According to the Japanese Prescribing Information, the use of HBIG in HBsAg-positive HBV carriers is contraindicated because of concern about acute renal failure due to immune complex or anaphylaxis by activation of immune complement. However, the use of HBIG in HBV carriers is not contraindicated in other countries, and HBIG can be used safely to protect against HBV reinfection in patients who underwent liver transplantation for HBV-related liver failure. Furthermore, Reed et al. [23] reported that no severe adverse events were observed in six HBV carriers who received a high dose of HBIG. To verify the safety of the present study, we closely monitored monthly laboratory data. As shown in Fig. 3b, serum creatinine levels did not increase during HBIG therapy, and no other adverse events occurred. Although it is important to analyze a larger number of patients, these results suggest that HBIG therapy for chronic hepatitis B patients can be performed safely.

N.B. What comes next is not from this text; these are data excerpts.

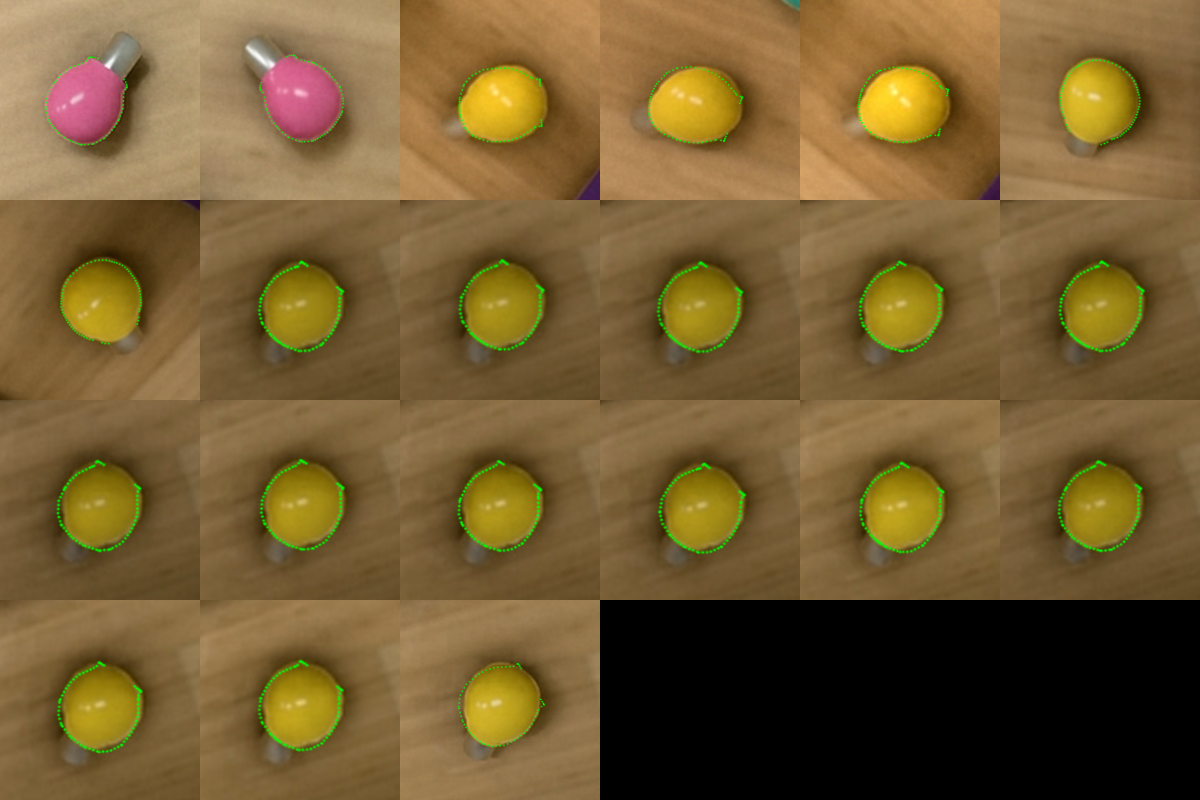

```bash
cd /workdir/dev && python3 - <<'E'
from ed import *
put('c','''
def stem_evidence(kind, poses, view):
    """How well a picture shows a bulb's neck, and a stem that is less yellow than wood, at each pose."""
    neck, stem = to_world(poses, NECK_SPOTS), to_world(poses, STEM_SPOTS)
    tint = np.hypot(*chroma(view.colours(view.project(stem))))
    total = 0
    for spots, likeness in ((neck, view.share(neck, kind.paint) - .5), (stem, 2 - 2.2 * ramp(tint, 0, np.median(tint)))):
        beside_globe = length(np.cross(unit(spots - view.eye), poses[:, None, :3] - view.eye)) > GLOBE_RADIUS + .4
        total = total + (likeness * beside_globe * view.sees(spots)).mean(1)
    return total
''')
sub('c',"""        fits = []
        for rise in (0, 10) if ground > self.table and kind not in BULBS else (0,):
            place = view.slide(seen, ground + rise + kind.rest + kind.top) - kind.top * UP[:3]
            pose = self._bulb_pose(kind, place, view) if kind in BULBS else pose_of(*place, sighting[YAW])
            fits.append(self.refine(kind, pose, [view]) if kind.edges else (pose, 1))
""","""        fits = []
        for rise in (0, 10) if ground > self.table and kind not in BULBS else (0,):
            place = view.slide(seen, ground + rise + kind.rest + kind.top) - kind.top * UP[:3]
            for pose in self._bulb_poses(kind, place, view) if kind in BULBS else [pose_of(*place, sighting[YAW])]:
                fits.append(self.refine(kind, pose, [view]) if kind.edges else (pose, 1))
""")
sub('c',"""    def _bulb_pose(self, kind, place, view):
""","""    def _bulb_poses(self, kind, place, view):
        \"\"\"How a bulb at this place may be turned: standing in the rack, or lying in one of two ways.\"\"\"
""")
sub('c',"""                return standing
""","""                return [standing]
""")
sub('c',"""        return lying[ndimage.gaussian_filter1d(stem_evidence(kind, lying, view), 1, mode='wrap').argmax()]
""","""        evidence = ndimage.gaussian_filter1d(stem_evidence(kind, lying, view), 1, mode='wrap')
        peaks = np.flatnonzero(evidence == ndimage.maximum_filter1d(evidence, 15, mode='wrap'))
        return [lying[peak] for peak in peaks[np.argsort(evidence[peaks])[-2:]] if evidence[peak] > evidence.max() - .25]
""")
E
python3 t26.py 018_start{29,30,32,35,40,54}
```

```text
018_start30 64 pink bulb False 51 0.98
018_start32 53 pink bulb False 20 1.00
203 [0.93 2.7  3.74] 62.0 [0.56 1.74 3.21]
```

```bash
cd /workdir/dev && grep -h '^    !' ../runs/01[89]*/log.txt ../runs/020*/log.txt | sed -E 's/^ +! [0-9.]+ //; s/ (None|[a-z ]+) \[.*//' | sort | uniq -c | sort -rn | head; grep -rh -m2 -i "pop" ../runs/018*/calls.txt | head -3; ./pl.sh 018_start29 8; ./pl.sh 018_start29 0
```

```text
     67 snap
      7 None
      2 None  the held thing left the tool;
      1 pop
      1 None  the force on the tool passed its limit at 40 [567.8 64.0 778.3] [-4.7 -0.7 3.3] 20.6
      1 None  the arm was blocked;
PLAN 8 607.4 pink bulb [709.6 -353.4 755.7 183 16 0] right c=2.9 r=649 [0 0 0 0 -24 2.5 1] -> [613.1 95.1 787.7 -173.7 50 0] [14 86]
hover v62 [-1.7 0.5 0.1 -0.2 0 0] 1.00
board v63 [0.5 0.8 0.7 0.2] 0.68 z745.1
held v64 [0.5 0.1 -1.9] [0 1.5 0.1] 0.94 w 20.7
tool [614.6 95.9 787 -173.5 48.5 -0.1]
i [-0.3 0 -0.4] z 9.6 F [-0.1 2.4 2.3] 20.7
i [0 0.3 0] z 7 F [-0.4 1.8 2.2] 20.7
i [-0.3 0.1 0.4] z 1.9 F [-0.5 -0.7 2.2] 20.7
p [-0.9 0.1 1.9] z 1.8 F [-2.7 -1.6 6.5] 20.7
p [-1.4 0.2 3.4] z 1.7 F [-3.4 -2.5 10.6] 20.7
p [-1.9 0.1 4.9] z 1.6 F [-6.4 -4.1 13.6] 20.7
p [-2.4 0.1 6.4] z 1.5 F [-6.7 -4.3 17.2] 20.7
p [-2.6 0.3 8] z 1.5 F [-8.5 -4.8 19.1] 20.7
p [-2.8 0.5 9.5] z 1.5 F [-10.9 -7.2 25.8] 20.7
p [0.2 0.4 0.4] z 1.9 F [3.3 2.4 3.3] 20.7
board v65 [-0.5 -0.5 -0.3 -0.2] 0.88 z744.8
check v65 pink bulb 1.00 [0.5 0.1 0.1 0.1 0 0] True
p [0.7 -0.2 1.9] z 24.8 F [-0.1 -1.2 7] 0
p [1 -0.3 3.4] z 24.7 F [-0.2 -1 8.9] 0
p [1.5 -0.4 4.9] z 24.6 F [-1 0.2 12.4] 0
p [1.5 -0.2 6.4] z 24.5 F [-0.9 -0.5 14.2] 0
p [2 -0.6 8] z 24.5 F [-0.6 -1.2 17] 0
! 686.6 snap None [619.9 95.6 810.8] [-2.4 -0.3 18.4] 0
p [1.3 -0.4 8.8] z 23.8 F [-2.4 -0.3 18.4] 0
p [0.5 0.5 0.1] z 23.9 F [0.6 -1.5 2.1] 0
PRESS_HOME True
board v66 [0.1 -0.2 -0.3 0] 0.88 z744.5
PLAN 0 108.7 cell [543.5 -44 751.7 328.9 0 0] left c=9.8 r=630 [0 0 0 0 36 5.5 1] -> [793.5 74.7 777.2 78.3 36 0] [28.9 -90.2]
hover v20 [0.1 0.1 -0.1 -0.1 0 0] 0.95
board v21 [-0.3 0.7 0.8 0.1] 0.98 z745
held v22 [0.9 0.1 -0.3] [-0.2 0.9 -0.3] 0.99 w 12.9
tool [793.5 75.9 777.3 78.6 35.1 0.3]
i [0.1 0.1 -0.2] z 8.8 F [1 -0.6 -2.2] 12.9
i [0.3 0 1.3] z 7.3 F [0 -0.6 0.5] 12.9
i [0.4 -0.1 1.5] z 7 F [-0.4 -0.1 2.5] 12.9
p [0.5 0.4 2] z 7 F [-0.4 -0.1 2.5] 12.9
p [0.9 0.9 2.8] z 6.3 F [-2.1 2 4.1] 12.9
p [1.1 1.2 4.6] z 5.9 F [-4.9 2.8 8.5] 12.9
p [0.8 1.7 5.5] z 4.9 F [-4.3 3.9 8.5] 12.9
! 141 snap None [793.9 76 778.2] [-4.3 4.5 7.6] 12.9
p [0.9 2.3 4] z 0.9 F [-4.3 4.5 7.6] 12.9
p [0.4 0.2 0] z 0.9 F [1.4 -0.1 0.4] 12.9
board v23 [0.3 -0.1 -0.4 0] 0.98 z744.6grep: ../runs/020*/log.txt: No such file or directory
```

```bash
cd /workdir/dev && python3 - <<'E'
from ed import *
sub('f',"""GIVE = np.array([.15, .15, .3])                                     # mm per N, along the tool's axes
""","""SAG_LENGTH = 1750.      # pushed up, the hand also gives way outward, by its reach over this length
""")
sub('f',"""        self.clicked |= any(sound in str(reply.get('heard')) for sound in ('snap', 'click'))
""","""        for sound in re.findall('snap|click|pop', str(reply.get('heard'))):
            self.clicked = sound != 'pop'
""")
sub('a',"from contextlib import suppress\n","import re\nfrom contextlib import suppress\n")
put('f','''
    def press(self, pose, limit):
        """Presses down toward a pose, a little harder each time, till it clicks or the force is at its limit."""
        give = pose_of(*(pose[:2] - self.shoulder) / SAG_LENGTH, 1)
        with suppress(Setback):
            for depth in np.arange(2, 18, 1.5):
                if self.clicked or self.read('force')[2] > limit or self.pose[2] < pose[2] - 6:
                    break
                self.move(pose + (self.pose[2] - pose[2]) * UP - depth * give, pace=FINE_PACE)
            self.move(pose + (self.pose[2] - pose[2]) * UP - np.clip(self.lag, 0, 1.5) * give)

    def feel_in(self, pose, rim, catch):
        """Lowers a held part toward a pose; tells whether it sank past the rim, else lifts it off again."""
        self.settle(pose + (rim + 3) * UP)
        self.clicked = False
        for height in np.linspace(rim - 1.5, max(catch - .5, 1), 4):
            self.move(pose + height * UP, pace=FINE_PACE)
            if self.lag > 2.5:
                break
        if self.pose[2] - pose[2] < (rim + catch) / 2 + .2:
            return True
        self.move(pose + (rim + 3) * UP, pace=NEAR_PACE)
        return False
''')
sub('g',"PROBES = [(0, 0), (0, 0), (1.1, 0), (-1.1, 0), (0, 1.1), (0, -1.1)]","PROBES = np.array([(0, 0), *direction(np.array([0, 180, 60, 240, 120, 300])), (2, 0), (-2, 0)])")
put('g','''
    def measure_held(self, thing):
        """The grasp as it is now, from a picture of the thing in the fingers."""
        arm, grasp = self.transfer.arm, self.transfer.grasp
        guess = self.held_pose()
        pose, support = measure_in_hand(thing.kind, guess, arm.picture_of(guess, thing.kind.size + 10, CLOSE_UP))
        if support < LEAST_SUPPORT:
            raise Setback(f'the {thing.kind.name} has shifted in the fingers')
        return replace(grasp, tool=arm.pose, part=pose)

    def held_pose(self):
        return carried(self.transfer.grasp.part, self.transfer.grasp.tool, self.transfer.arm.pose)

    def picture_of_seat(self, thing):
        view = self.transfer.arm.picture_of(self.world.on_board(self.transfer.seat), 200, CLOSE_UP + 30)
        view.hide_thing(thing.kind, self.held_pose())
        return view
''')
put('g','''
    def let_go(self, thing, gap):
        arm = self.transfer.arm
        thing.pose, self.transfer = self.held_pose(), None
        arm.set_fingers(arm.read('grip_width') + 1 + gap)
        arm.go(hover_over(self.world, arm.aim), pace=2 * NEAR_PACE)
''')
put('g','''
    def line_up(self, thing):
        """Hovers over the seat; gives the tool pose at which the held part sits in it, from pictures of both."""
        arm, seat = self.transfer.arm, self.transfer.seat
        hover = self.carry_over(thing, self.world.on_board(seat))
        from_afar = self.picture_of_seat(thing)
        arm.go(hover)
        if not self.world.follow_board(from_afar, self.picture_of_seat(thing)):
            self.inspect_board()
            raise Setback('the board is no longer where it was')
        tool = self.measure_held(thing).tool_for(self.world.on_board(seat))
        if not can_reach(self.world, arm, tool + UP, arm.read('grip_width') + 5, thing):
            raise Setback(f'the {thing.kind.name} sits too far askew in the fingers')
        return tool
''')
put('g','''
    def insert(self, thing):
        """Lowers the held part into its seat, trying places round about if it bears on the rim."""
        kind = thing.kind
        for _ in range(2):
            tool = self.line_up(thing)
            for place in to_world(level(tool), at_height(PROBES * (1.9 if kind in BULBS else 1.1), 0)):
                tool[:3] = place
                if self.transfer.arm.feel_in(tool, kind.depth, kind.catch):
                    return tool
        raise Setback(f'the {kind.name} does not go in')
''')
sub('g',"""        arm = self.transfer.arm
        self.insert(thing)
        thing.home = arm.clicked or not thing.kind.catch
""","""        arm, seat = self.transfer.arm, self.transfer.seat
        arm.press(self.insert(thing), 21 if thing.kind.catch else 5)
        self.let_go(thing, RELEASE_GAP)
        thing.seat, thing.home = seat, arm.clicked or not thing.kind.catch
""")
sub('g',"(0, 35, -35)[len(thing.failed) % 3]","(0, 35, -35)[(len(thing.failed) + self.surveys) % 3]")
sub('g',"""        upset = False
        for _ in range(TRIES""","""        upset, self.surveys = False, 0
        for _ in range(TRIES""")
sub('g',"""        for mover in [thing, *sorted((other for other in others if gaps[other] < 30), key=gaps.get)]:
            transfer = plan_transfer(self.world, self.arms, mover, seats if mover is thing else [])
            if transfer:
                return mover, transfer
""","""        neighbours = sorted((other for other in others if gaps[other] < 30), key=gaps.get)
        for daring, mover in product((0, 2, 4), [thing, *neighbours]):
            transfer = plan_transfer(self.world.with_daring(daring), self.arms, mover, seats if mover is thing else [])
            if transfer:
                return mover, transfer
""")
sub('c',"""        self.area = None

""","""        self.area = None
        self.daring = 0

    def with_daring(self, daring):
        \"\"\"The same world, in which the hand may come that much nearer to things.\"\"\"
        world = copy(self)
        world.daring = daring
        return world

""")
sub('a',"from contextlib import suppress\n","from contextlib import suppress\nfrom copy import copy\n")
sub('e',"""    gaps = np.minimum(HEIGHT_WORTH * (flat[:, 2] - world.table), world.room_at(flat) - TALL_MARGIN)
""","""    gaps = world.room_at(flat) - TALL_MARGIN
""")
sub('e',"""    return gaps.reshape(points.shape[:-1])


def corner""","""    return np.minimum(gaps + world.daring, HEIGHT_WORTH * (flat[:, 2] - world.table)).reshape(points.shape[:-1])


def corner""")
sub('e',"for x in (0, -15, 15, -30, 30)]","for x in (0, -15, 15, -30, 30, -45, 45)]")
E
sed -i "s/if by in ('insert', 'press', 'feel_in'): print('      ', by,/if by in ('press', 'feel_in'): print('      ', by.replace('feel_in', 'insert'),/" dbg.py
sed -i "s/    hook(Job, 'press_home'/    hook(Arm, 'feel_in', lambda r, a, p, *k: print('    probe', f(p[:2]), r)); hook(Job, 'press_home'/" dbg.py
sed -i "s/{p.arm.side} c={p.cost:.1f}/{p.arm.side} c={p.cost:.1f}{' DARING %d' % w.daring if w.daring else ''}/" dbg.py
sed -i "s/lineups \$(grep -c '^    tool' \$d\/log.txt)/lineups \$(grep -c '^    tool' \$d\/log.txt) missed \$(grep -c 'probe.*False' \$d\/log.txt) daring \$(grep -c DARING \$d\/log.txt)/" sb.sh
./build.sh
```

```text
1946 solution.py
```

In conclusion, we demonstrated through both basic and clinical studies that blocking HBV reinfection with HBIG could promote reduction of HBV DNA and HBsAg levels. This study provides evidence that additional HBIG injection during antiviral therapy could be a useful option to induce HBsAg loss, potentially leading to discontinuation of long-term antiviral therapies.